After witnessing much misuse of the Long Tail phrase, this silly post has finally pushed me over the edge. It's time to draw the line. Long Tails are found everywhere, but not, you know, actually everywhere.
There are many distortions of the term, but the most common one is to use it as a newly-positive synonym for "fringe". Invoking the Long Tail is not a magic wand to explain away the apparent lack of demand for what you've got. The Long Tail is not a get-out-of-jail-free card for poor-selling product. Or weak sectors. Or bad ideas.
The fact that something isn't popular doesn't mean that
it's just a matter of time before it will benefit from all sorts of powerful demand-creation
Long Tail effects. More likely, it's just not good enough to be commercially interesting, and probably never will be.

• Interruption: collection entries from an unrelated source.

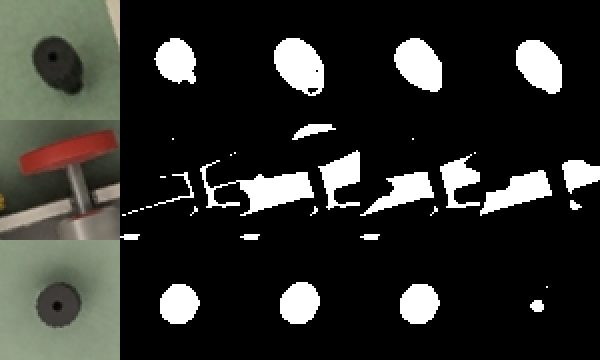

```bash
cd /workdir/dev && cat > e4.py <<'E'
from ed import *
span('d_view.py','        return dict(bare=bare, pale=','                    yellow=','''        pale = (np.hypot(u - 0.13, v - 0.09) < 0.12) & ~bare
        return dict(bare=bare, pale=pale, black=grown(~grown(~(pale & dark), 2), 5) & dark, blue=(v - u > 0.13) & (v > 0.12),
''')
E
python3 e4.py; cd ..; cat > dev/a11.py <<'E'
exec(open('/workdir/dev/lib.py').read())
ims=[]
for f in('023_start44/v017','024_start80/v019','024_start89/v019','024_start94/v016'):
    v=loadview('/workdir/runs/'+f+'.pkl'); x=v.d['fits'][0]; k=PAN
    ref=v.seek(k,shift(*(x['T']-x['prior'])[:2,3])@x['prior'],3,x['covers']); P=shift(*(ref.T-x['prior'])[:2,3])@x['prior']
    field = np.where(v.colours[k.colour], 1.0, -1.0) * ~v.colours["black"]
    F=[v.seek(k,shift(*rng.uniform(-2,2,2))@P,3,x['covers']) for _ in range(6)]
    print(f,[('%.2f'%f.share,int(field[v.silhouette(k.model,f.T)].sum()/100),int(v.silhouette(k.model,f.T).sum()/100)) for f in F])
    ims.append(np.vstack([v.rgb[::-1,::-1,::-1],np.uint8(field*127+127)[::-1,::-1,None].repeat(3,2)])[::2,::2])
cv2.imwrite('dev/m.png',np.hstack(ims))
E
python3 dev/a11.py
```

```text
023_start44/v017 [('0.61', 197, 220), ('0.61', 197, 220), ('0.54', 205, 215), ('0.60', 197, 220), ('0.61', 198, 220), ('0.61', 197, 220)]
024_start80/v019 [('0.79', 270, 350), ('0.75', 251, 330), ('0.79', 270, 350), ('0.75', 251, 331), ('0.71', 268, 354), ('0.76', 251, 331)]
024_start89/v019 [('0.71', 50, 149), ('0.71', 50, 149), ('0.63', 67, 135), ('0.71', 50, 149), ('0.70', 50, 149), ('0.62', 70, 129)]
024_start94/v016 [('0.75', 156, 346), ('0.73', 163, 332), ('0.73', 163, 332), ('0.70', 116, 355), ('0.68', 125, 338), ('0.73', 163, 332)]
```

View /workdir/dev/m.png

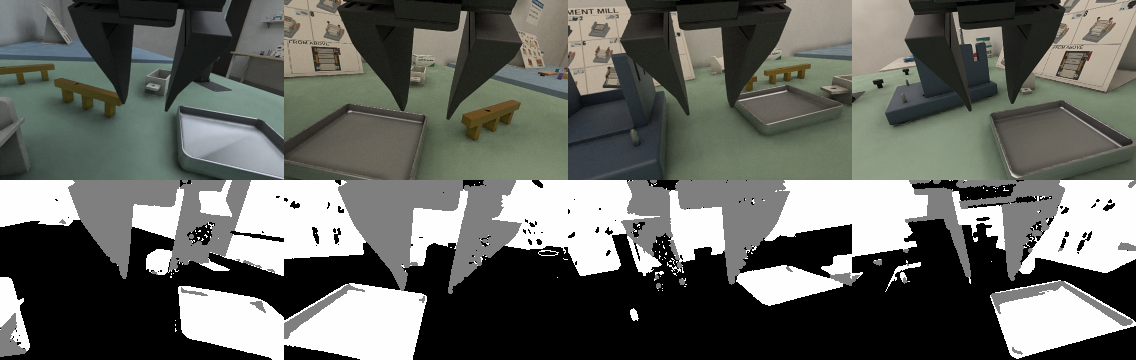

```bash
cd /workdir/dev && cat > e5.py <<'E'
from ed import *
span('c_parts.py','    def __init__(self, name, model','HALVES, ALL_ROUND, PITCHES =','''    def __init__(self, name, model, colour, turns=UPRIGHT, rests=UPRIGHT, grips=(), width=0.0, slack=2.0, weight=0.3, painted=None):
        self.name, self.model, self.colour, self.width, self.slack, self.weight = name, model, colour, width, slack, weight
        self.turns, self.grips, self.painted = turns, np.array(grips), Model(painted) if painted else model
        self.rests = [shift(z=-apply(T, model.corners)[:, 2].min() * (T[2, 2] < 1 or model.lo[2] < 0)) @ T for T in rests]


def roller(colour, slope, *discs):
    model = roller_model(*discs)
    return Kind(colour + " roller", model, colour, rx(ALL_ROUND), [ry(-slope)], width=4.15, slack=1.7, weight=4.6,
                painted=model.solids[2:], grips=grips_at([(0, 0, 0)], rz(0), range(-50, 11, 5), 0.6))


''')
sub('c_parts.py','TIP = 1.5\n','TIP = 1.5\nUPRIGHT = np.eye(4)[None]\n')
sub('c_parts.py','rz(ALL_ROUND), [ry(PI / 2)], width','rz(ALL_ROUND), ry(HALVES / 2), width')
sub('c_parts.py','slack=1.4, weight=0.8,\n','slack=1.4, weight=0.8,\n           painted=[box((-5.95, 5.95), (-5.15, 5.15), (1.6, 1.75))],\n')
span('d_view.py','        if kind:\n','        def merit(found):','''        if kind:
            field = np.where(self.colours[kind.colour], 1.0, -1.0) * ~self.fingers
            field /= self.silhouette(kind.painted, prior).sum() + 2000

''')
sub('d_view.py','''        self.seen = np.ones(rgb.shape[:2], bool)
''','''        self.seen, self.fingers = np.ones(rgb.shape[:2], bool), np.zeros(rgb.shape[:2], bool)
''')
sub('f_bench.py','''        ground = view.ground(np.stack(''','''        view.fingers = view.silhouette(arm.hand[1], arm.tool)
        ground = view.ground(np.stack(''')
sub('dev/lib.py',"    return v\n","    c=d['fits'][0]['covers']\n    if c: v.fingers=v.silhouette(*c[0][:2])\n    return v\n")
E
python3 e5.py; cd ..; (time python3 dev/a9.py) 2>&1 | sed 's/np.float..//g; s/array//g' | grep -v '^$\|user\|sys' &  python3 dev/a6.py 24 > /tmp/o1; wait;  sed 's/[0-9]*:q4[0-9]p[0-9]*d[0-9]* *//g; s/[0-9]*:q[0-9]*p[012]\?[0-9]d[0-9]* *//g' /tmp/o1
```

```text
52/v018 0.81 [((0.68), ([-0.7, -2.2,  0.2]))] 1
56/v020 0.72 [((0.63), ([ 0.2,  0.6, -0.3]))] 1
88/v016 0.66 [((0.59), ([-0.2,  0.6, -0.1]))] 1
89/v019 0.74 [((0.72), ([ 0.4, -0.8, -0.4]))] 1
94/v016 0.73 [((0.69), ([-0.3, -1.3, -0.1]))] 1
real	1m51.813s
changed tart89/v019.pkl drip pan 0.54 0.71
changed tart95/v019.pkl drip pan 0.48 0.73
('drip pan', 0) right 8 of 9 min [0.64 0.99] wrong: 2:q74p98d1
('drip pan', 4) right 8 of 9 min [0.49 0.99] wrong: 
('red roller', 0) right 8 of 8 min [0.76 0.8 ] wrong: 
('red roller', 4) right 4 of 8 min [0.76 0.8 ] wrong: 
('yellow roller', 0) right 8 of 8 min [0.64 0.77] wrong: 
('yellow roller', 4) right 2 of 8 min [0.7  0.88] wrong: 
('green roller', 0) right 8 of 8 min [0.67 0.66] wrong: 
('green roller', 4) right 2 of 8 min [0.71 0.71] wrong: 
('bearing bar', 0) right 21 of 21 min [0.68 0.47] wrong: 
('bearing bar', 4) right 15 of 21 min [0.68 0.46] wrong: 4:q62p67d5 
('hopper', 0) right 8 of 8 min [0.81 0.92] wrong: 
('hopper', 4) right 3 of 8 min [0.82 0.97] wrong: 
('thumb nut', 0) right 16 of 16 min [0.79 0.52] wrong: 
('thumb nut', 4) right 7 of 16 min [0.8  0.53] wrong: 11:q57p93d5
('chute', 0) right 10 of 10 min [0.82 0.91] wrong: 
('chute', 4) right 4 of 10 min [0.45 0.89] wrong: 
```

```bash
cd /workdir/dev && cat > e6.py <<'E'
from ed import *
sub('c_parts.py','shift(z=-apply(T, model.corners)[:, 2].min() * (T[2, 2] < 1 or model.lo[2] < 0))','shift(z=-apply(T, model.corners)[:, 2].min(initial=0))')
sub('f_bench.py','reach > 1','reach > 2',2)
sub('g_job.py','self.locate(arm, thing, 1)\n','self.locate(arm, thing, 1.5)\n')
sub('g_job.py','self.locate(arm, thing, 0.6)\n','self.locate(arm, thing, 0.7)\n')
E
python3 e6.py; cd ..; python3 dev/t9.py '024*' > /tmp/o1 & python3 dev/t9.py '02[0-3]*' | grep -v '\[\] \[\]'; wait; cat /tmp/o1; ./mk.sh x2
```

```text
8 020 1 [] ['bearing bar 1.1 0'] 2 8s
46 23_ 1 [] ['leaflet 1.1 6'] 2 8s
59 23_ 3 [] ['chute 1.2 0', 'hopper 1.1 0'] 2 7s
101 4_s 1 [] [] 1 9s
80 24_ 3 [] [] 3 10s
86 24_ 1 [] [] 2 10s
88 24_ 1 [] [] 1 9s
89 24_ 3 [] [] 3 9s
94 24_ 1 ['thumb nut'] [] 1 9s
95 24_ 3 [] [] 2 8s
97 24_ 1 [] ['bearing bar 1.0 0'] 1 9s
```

Most of the "niche" products in the tail are simply crap.
That's okay, because some significant fraction of them aren't and with
a functioning way to separate the good from the bad, they can be found by
those who will appreciate them. But note the essential element: a functioning way to drive demand.
As I've mentioned in the original article, for Long Tail effects to work, you need both a head of relatively few hits and a tail of many niches, so that recommendations and other filters can lead consumers from one to the other.
A tail without a head is too noisy and apparently random to get consumer traction; people need to start with the familiar and then move, via trusted recommendations, to the unfamiliar. Likewise a head without a tail is too limited in choice; the odds of finding a niche you want are too low to bother exploring much beyond what you already know.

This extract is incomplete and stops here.